В центре группы — Бенуа, критик и теоретик, непререкаемый авторитет. С Александром Николаевичем у Кустодиева сложные отношения. Бенуа прекрасный художник, любимые его темы — жизнь при дворе Людовика XV и Екатерины II, Версаль, стриженые боскеты, фонтаны, интерьеры дворцов. Историческим персонажам XVIII века Бенуа умеет придать искусственный вид, они кажутся марионетками, к превратностям исторических судеб художник относится иронично. И это близко Кустодиеву.

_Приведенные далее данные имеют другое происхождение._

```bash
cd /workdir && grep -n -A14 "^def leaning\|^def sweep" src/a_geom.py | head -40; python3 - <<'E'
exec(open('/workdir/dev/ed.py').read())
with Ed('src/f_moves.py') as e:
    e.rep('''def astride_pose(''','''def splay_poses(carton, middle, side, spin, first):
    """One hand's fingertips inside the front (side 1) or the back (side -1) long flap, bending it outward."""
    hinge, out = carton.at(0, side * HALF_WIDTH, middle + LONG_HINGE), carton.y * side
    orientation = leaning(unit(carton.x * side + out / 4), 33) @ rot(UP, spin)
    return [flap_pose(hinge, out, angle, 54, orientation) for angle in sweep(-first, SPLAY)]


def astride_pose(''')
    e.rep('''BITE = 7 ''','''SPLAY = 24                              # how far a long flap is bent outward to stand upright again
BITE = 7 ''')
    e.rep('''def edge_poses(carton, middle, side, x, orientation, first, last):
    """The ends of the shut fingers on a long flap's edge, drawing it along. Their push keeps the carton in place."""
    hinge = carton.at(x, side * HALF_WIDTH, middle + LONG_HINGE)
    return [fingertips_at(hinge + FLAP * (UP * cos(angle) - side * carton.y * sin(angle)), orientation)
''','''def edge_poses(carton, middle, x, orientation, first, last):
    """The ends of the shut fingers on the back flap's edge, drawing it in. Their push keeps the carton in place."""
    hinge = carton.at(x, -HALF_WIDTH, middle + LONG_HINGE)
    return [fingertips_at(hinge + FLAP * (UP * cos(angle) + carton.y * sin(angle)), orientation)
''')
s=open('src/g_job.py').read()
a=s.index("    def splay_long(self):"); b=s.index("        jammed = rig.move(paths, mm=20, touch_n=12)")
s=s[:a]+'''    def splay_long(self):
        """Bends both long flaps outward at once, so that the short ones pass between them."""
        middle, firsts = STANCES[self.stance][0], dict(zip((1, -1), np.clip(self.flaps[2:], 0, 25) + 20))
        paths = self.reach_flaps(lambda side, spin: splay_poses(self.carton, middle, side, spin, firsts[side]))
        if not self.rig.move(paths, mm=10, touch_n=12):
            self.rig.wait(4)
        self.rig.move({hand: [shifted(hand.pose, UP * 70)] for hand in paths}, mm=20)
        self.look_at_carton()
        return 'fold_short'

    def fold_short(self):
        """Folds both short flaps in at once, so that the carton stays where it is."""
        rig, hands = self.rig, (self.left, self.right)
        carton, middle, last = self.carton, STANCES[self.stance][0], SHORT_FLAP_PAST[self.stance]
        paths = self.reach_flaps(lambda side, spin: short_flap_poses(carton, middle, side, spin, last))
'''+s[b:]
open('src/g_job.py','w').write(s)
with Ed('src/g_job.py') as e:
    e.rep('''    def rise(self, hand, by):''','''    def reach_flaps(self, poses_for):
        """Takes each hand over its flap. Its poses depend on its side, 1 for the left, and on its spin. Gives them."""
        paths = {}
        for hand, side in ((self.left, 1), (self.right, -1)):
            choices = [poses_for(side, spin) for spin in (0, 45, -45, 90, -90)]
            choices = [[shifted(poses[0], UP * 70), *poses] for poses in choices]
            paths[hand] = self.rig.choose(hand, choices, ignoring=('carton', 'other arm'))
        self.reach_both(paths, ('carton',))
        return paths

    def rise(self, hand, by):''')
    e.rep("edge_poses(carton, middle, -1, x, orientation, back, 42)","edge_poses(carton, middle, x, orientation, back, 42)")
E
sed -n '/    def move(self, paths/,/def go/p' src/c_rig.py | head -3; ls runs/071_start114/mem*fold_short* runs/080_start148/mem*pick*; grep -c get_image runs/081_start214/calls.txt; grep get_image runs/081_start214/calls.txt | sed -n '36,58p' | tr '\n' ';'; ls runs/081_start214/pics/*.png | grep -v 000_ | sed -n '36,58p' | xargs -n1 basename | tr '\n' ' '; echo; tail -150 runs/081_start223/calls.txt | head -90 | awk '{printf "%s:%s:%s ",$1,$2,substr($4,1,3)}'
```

Что, если бы заговорил Бенуа-критик? Он заговорил бы негромко (как человек, привыкший к вниманию), с легкой гримасой скепсиса на губах (словно заранее знает, что скажет собеседник и как ему надо ответить), самоуверенно (лучший знаток мирового искусства!) и, конечно, увлеченно.
— "Ярмарки" Кустодиева? Это, пожалуй, интересно. Но… — тут последовала бы большая пауза, — там "дерутся краски". Нет европейской культуры.
Долгие годы Кустодиев, со свойственным ему затаенным самолюбием и неуверенностью в себе, читал статьи Бенуа и молча хмурился, не находя добрых слов о своих картинах… Впрочем, в последнее время критик стал к нему благосклоннее, гораздо благосклоннее.
Кустодиев перевел взгляд вправо… Константин Андреевич Сомов, фигура невозмутимая и уравновешивающая своим молчанием спорящих Добужинско-го и Милиоти.
Портрет его писался легко. Может быть, потому, что Кустодиеву он напоминал русского приказчика, хотя и носил волосы на французский пробор. Русские типы Кустодиеву всегда удавались. "А не обидится?.. Уж очень он похож на елочного херувима… и равнодушный", — сказала жена, увидев портрет Сомова. Белеет накрахмаленный воротничок, манжеты модной в крапинку рубашки, черный костюм отутюжен, холеные полные руки сложены на столе. На лице выражение невозмутимости, довольства…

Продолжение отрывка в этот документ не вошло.